Eine solche Diagnose trifft nicht nur den Patienten oder die Patientin selbst hart, sondern auch die Angehörigen. Viele Betroffene stehen vor der Frage, wie – oder ob überhaupt – sie ihren Kindern ihre Erkrankung erklären sollen. Im normalen ärztlichen Alltag bleibt für eine umfassende Beratung und Unterstützung, die alle Familienmitglieder mit einbezieht, meist keine Zeit. Dabei ist genau das extrem wichtig, betont Dr. Wagner: Die psychischen Folgen für Kinder und Jugendliche können gravierend sein.

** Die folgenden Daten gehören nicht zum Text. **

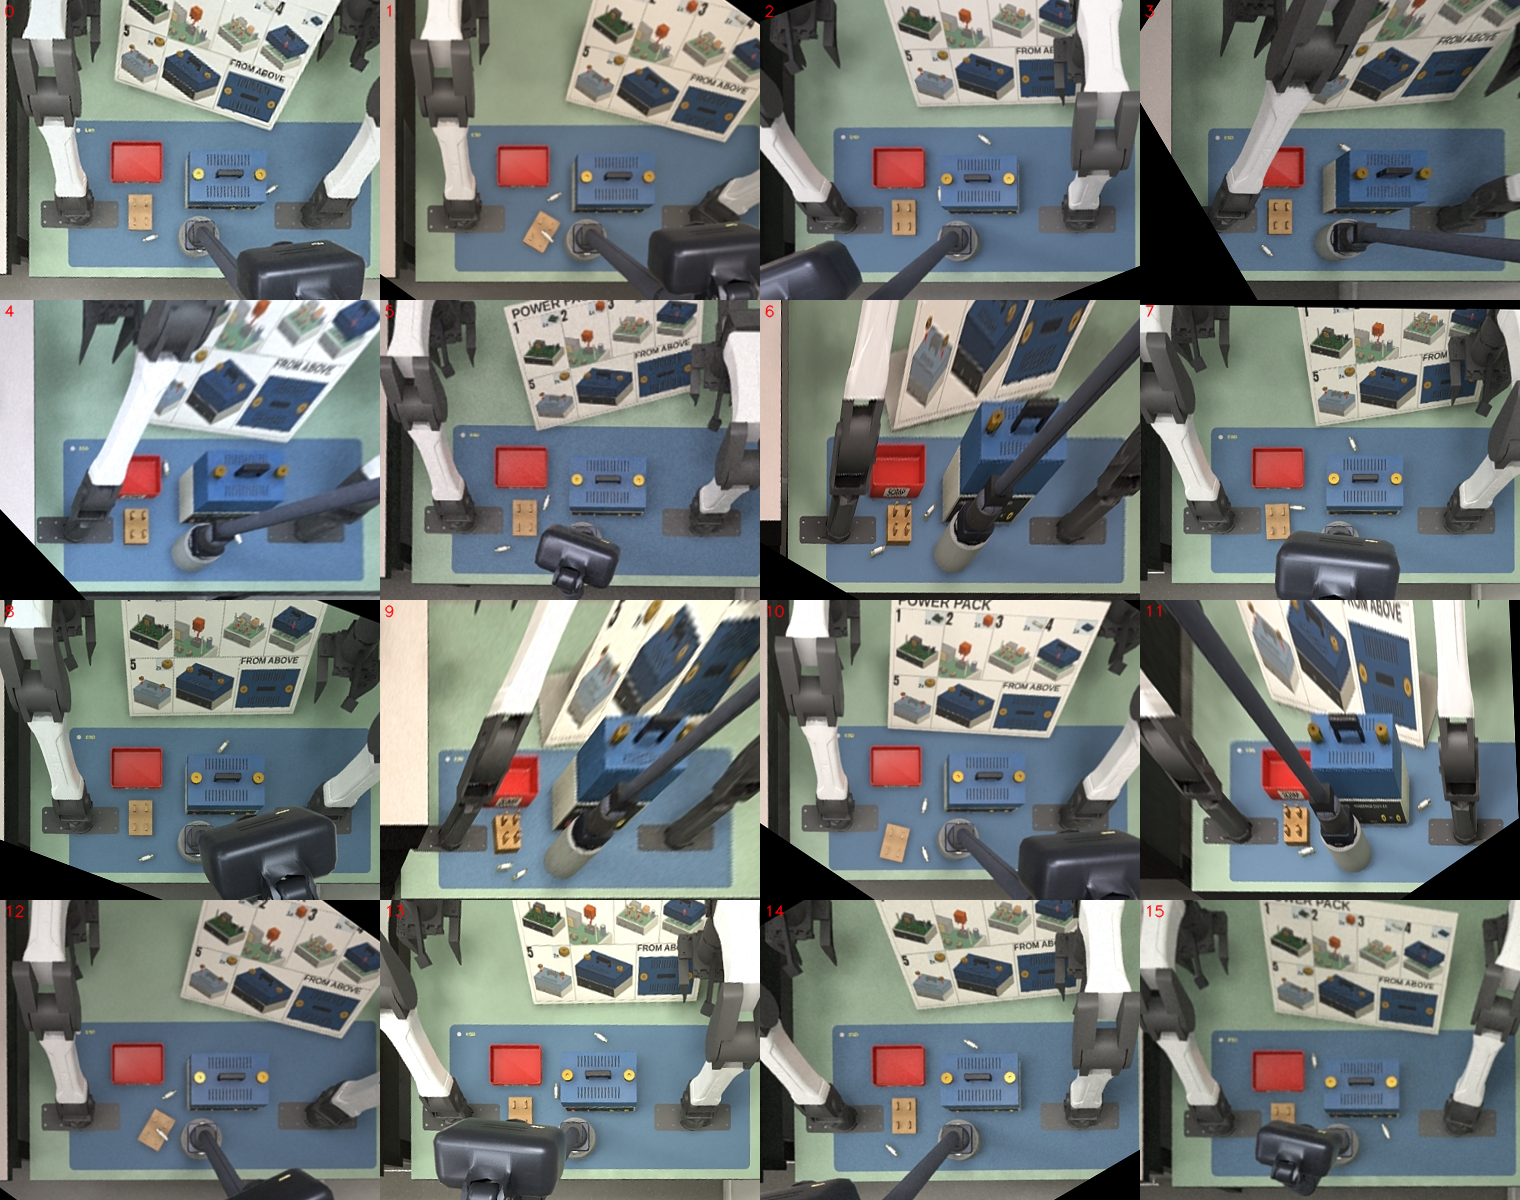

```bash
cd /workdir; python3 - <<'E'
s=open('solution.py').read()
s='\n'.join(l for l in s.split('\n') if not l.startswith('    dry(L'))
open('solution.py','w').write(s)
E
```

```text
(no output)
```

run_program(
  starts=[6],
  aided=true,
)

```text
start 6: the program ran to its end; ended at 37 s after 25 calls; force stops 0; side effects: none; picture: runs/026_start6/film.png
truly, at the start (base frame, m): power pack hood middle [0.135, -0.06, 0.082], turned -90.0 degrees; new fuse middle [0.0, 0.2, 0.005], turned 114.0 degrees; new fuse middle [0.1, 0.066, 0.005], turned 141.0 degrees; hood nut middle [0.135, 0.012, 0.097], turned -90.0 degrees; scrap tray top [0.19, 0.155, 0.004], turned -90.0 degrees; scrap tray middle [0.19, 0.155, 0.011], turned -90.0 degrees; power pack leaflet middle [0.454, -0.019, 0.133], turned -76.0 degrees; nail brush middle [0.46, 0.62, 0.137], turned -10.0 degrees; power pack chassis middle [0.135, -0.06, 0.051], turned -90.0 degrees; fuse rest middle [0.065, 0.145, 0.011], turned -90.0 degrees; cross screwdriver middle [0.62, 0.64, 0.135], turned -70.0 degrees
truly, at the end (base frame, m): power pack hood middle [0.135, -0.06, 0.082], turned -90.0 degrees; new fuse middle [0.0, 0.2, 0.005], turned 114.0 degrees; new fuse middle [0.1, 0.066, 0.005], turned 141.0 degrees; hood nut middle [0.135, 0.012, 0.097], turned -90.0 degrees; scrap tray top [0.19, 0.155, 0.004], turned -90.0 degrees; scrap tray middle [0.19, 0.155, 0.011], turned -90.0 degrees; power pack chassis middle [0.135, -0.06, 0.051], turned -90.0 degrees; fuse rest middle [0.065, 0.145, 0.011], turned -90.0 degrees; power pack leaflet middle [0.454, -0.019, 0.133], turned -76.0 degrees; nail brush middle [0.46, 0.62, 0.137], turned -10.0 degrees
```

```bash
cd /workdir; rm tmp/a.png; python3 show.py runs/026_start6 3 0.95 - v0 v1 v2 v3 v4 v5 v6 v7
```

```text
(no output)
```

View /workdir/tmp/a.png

Genau da setzt das Projekt Regenbogen der Saarländischen Krebsgesellschaft an, das 2019 ins Leben gerufen wurde. Die Unterstützung umfasst zum einen psychoonkologische und sozialrechtliche Beratungen für die Familien, zum anderen gemeinsame Aktivitäten und Ausflüge für die Kinder, um ihnen eine „Auszeit vom Krebs“ zu ermöglichen und zu zeigen, dass sie nicht alleine sind mit ihren Sorgen und Ängsten.

Im vergangenen Herbst ist das rein spendenfinanzierte Projekt mit dem 2. Platz beim Springer Medizin Charity Award gewürdigt worden.